Н. Дурова. Кавалерист-девица.
Происшествие в России. Ч. 2

Который день то шагом, то рысью, то галопом кружил по дорогам Волынской губернии отряд корнета Александрова. Двенадцать солдат, унтер-офицер, две вьючные лошади с палатками, запасом овса и сухарей сопровождали молодого офицера повсюду. Надежда методично, одну за другой, объезжала помещичьи усадьбы в поисках фуража для ста тридцати строевых лошадей эскадрона полковника Скорульского. Четыре дня назад ей удалось отправить в Стрельск воз сена и телегу, груженную мешками с двадцатью пятью пудами овса, но этого было мало, очень мало.

Во внутреннем кармане форменной тёмно-синей куртки у Надежды лежала грозная бумага с полковой печатью – «баранта». В ней говорилось о широких полномочиях корнета Александрова. Он имел право взять этот самый фураж силой, заставить хозяина отправить его на хозяйских же повозках в штаб эскадрона, а вместо денег выдать ему квитанцию за своей подписью, по которой потом в полковой кассе с ним произведут полный расчёт.
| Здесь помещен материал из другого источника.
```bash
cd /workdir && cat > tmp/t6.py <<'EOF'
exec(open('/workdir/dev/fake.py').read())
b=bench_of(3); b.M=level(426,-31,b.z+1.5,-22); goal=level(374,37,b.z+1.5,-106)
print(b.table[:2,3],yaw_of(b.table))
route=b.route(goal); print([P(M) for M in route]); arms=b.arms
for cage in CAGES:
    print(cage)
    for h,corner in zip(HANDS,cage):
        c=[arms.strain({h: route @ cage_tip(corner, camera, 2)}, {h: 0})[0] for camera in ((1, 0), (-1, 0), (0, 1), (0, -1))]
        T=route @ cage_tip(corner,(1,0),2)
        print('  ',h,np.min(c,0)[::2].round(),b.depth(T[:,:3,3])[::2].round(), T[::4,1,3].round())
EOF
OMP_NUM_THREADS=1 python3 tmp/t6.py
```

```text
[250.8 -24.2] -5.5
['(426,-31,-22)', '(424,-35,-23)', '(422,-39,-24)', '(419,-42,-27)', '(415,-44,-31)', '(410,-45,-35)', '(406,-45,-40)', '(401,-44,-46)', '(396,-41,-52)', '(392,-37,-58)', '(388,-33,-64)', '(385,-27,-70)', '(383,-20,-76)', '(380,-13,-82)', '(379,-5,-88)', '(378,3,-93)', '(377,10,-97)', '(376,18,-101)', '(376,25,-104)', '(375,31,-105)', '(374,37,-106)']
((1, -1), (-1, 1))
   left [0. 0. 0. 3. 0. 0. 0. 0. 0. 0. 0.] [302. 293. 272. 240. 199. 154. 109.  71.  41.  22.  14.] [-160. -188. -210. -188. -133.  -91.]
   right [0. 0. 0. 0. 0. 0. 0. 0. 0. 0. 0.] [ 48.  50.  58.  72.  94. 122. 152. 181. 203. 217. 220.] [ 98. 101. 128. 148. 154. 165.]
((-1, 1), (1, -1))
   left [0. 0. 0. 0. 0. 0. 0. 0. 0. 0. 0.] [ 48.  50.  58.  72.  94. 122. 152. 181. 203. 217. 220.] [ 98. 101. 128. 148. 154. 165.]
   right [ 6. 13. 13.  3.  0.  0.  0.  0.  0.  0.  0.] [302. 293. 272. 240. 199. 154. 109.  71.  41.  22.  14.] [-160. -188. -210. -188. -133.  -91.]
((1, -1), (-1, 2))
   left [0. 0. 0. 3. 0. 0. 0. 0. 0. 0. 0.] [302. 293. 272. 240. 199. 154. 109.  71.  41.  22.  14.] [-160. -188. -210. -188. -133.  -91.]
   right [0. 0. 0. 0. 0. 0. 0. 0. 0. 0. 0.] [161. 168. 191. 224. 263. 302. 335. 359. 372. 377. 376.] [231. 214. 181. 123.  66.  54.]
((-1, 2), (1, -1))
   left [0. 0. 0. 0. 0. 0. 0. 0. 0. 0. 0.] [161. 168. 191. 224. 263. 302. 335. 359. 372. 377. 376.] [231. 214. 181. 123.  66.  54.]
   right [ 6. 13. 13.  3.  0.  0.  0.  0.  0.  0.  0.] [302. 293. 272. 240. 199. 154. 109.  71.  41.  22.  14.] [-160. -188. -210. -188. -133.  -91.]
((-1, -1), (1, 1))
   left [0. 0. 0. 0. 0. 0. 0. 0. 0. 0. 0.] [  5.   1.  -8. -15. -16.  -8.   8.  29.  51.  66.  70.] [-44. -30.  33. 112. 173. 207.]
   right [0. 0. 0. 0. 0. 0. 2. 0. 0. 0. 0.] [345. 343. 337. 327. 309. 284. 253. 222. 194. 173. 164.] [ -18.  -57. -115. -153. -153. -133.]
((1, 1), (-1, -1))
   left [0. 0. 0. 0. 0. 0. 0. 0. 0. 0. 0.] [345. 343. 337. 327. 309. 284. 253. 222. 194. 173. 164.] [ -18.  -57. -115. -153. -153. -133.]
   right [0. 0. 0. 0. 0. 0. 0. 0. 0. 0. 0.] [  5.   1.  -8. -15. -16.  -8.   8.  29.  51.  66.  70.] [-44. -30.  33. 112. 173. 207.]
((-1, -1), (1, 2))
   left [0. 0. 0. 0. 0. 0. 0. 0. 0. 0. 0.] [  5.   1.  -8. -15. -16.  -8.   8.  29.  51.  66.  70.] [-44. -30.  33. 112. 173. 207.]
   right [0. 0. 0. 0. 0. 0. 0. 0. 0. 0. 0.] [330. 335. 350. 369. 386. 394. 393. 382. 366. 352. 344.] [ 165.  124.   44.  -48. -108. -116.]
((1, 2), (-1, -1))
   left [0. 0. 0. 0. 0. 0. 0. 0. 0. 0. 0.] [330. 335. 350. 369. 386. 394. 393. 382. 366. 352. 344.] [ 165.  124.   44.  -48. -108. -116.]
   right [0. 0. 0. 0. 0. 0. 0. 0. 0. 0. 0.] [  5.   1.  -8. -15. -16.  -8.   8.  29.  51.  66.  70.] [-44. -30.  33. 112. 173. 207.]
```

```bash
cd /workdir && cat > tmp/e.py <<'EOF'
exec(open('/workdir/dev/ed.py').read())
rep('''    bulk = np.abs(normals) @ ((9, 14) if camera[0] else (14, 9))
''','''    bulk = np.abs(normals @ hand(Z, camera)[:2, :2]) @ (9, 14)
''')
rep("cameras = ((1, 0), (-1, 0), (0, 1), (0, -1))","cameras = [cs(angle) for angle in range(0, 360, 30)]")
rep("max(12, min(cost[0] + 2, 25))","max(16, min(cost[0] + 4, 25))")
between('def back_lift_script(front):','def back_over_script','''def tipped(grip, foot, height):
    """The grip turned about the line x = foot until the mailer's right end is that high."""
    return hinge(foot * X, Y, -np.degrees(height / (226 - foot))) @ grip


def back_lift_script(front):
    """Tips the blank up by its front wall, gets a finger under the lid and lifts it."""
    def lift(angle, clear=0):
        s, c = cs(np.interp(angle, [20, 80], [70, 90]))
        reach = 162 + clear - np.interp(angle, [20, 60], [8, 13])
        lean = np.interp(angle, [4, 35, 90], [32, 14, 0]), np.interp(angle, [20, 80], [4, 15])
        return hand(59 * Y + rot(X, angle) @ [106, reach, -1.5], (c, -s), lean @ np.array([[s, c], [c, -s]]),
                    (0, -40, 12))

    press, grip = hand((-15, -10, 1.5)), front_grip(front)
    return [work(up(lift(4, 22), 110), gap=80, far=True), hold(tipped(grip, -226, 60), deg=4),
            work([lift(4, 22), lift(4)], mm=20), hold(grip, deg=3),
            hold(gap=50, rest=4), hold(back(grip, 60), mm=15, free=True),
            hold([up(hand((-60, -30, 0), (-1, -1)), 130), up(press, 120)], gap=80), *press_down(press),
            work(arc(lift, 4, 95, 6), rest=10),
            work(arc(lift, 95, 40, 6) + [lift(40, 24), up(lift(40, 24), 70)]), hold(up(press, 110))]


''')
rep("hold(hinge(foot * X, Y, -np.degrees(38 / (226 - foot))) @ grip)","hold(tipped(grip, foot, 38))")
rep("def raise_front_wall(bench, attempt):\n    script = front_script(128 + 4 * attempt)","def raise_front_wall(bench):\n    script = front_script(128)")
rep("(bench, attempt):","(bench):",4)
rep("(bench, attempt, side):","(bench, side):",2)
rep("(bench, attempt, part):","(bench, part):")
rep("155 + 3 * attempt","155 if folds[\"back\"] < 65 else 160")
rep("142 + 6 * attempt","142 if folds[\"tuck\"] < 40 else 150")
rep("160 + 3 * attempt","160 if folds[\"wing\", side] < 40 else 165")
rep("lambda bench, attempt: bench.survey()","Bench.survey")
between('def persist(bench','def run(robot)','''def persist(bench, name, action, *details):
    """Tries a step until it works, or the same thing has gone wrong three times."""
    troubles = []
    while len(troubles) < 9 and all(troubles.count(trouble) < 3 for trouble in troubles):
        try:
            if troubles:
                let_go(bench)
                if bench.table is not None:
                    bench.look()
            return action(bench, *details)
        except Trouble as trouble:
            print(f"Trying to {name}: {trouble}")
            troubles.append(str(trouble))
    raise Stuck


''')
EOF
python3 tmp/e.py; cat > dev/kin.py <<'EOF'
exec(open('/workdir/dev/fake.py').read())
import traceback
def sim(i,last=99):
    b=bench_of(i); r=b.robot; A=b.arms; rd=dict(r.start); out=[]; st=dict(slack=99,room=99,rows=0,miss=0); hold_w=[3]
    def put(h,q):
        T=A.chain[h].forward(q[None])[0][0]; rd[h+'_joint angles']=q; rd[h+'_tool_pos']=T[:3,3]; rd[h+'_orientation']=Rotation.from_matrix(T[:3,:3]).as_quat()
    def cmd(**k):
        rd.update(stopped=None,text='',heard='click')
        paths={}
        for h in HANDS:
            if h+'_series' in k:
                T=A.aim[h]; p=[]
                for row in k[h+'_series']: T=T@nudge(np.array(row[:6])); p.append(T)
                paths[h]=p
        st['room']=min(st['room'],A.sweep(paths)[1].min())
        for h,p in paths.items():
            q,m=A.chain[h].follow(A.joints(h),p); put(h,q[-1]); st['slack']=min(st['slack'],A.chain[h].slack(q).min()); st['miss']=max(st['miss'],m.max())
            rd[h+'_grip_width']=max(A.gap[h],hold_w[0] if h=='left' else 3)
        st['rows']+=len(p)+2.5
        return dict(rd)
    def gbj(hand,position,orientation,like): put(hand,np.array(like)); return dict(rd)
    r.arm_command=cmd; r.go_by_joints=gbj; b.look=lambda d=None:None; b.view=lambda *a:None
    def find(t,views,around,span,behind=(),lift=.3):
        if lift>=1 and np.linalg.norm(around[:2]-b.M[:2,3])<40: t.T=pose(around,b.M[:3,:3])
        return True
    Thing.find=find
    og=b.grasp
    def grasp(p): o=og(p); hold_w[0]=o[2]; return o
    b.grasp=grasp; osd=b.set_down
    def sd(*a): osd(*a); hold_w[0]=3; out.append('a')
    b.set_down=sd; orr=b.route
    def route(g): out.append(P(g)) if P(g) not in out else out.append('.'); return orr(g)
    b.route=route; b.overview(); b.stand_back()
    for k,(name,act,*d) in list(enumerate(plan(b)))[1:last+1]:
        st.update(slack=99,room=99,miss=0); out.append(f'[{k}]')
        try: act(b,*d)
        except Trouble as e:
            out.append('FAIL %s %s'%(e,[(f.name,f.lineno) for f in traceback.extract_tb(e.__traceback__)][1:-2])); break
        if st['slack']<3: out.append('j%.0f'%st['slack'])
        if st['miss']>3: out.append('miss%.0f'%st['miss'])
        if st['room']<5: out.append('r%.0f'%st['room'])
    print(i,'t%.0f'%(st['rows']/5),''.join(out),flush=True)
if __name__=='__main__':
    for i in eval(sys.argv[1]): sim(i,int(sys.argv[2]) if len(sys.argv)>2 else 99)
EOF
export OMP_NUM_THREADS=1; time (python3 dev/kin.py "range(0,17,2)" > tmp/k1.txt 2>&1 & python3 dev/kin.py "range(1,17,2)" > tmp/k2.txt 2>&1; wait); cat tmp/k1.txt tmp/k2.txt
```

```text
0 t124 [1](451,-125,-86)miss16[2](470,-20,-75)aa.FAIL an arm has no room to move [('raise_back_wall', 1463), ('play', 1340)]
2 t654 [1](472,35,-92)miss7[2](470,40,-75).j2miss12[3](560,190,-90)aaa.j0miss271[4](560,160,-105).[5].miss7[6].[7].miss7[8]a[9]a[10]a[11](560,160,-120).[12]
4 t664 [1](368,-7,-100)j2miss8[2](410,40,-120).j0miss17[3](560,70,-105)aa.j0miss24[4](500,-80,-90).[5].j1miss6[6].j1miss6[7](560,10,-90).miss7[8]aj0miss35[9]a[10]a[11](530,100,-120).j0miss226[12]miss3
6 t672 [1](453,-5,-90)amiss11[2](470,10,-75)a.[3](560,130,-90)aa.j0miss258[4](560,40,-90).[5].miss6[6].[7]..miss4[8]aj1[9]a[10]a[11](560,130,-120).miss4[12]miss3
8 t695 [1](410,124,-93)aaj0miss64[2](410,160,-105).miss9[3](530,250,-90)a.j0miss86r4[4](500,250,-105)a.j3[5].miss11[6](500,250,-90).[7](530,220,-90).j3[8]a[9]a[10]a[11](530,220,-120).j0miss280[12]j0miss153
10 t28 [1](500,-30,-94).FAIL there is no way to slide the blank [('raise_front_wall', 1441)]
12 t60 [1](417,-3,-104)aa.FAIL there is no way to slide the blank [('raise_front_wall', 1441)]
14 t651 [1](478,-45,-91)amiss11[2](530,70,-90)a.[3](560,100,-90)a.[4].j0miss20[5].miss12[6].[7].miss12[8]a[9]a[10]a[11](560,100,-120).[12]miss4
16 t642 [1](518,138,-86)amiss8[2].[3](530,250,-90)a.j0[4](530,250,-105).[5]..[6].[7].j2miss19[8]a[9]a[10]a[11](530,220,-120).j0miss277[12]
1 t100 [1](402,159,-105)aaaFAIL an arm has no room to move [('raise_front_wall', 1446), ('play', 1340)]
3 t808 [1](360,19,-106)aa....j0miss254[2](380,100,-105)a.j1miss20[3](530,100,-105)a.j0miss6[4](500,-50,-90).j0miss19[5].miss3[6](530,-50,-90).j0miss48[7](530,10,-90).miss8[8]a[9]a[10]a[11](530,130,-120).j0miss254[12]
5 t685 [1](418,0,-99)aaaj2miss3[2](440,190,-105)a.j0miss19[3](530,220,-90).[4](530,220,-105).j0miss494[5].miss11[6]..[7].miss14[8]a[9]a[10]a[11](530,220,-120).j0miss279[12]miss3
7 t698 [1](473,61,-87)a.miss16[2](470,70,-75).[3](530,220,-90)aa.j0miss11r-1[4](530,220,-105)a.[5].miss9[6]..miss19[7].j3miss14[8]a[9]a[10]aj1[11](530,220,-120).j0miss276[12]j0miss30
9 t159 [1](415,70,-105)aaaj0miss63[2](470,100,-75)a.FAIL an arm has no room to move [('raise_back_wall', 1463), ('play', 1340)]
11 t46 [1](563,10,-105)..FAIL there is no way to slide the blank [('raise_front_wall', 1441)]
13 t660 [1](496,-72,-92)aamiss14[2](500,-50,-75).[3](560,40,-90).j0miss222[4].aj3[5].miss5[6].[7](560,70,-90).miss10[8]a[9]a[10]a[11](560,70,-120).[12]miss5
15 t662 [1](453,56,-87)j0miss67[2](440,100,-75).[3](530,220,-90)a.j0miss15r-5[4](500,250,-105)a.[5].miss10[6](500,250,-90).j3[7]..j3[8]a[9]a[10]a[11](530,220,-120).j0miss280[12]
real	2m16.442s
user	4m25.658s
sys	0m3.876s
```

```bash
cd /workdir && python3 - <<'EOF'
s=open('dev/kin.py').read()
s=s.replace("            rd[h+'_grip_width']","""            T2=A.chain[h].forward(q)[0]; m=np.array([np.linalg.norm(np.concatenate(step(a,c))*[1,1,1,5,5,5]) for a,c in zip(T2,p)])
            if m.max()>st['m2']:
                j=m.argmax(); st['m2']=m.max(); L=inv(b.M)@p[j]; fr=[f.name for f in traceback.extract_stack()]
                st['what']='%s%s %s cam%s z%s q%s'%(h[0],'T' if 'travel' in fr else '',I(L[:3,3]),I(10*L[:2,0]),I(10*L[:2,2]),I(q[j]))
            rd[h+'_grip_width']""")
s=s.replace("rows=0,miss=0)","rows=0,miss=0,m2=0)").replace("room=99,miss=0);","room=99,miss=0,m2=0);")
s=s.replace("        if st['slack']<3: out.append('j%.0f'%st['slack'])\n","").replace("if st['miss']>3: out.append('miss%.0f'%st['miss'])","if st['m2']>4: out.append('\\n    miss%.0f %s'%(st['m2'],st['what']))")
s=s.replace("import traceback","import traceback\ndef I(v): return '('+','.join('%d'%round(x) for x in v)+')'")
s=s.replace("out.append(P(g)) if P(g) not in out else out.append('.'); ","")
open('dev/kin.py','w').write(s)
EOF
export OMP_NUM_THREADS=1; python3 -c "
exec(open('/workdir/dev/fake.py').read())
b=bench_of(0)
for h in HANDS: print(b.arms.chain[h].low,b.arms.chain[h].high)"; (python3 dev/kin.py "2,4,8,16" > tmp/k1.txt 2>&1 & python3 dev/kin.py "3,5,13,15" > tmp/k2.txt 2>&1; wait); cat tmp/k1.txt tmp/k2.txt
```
Слов нет, всё это было крайне невыгодно местным землевладельцам. Как раз для их устрашения корнет и являлся на подворье со своими солдатами, вооружёнными штуцерами. Затем один, побрякивая длинной саблей, заходил в дом и вежливо начинал с хозяином разговор о том, что Российская армия предлагает ему хорошую сделку.

Фураж у поляков был, но они не желали его продавать. И не потому, что ездить с квитанциями туда-сюда хлопотно. Они приберегали сено и овёс для кого-то другого. В апреле 1812 года они уже уверены были, что этот другой покупатель скоро заплатит им не рублями, а франками. Впрочем, за возрождённое герцогство Варшавское, за обещанное им княжество Литовское, за посрамление ненавистной России многие из них готовы были не только продать, но и даром отдать и сено, и овёс, и жизни своих сыновей новому великому завоевателю.

Действовать на территории, где часть населения уже не скрывала своей враждебности к российским войскам, приходилось осторожно. Надежда предпочитала уговаривать, улещивать высокомерных ясновельможных панов, а не грозить им «барантой». Двенадцать солдат в какой-нибудь украинско-польской деревне дворов на пятьдесят – семьдесят – разве это защита?

Пока её долгие разъезды и хитрые переговоры приносили результат. Зато корнет Чернявский чуть не вызвал восстания в местечке Столин, отлупив у дверей амбара, забитого мешками с овсом, управляющего-поляка, который не пускал его туда и лгал в глаза российскому офицеру, что фуража здесь нет, а мешки наполнены стружкой.

Цезарь Торнезио пал жертвой собственного неодолимого влечения к пухленьким блондинкам. Не в силах отказать молодой вдове, он задержался у неё на несколько дней и отправил обоз из пяти возов с сеном в Стрельск только с четырьмя солдатами. По странному стечению обстоятельств в соседней деревне, также принадлежавшей этой очаровательной польке, солдат пригласили на свадьбу. Там они перепились. Тем временем три воза сена из фуражного обоза исчезли бесследно.

Подъямпольский был в ярости. Он задал корнету Торнезио 1-му отменную взбучку. Но ехать вместо него на поиски корма пришлось опять Надежде и Семёну Торнезио, тишайшему, скромнейшему офицеру Литовского уланского полка. Над картой Волынской губернии они вдвоём подбросили рубль-«крестовик». Серебряная монета упала крестом вниз, и потому Надежда, загадавшая «на орла», поехала на запад, ещё ближе к польской границе, а Торнезио 2-й – на восток, где в украинских деревнях было гораздо спокойнее...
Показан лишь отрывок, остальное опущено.